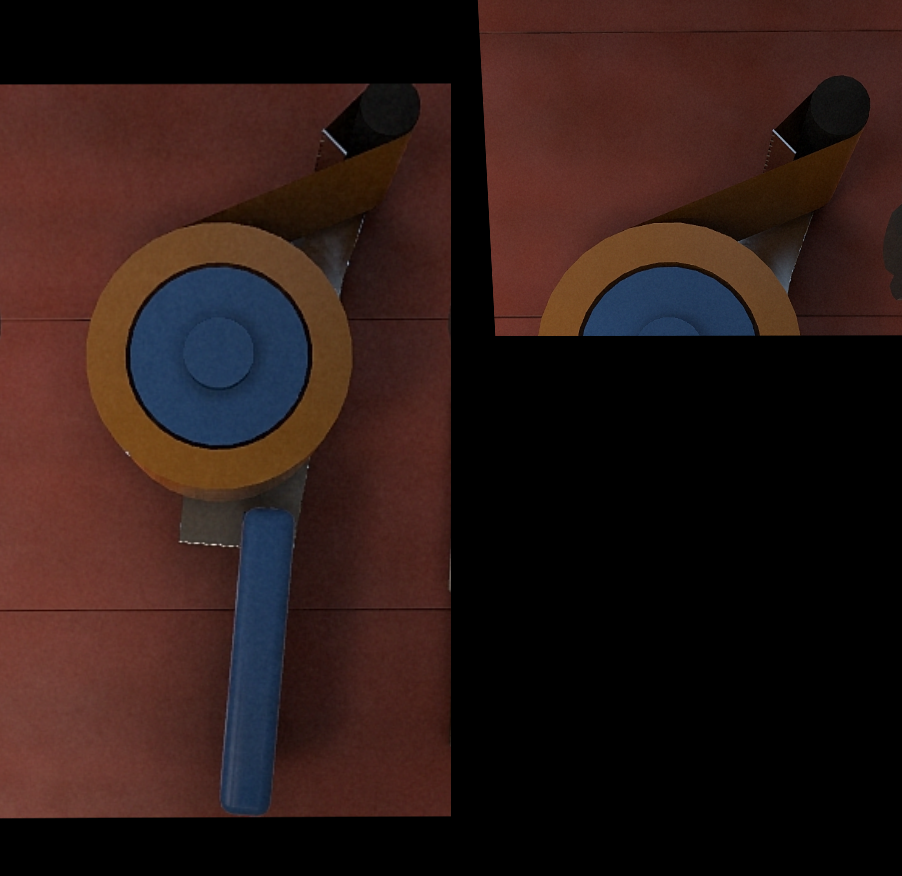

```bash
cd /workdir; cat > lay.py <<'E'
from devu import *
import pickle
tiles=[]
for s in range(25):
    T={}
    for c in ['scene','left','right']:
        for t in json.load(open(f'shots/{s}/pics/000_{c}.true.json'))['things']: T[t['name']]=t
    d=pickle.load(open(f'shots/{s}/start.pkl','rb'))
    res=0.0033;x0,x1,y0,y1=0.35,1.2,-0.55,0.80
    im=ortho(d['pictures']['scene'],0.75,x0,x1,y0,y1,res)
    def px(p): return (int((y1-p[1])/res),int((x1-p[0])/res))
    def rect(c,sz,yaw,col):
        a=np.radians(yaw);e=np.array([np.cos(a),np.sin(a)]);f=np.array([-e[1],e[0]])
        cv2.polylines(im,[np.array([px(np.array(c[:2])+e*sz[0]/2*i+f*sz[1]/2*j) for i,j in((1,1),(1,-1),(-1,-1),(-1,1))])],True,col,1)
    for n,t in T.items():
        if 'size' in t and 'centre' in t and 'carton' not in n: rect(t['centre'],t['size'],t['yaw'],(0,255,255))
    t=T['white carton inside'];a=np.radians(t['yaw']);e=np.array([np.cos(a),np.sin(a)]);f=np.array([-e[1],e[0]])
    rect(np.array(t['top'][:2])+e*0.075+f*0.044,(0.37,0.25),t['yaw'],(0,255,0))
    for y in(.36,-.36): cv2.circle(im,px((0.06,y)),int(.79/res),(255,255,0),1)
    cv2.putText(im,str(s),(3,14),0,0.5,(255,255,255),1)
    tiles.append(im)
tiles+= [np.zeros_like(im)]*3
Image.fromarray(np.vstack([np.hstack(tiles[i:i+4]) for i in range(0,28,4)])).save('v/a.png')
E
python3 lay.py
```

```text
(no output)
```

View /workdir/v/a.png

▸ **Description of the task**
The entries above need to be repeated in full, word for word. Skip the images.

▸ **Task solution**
```bash
cd /workdir; cat > lay.py <<'E'
from devu import *
import pickle
tiles=[]
for s in range(25):
    T={}
    for c in ['scene','left','right']:
        for t in json.load(open(f'shots/{s}/pics/000_{c}.true.json'))['things']: T[t['name']]=t
    d=pickle.load(open(f'shots/{s}/start.pkl','rb'))
    res=0.0033;x0,x1,y0,y1=0.35,1.2,-0.55,0.80
    im=ortho(d['pictures']['scene'],0.75,x0,x1,y0,y1,res)
    def px(p): return (int((y1-p[1])/res),int((x1-p[0])/res))
    def rect(c,sz,yaw,col):
        a=np.radians(yaw);e=np.array([np.cos(a),np.sin(a)]);f=np.array([-e[1],e[0]])
        cv2.polylines(im,[np.array([px(np.array(c[:2])+e*sz[0]/2*i+f*sz[1]/2*j) for i,j in((1,1),(1,-1),(-1,-1),(-1,1))])],True,col,1)
    for n,t in T.items():
        if 'size' in t and 'centre' in t and 'carton' not in n: rect(t['centre'],t['size'],t['yaw'],(0,255,255))
    t=T['white carton inside'];a=np.radians(t['yaw']);e=np.array([np.cos(a),np.sin(a)]);f=np.array([-e[1],e[0]])
    rect(np.array(t['top'][:2])+e*0.075+f*0.044,(0.37,0.25),t['yaw'],(0,255,0))
    for y in(.36,-.36): cv2.circle(im,px((0.06,y)),int(.79/res),(255,255,0),1)
    cv2.putText(im,str(s),(3,14),0,0.5,(255,255,255),1)
    tiles.append(im)
tiles+= [np.zeros_like(im)]*3
Image.fromarray(np.vstack([np.hstack(tiles[i:i+4]) for i in range(0,28,4)])).save('v/a.png')
E
python3 lay.py
```

```text
(no output)
```

View /workdir/v/a.png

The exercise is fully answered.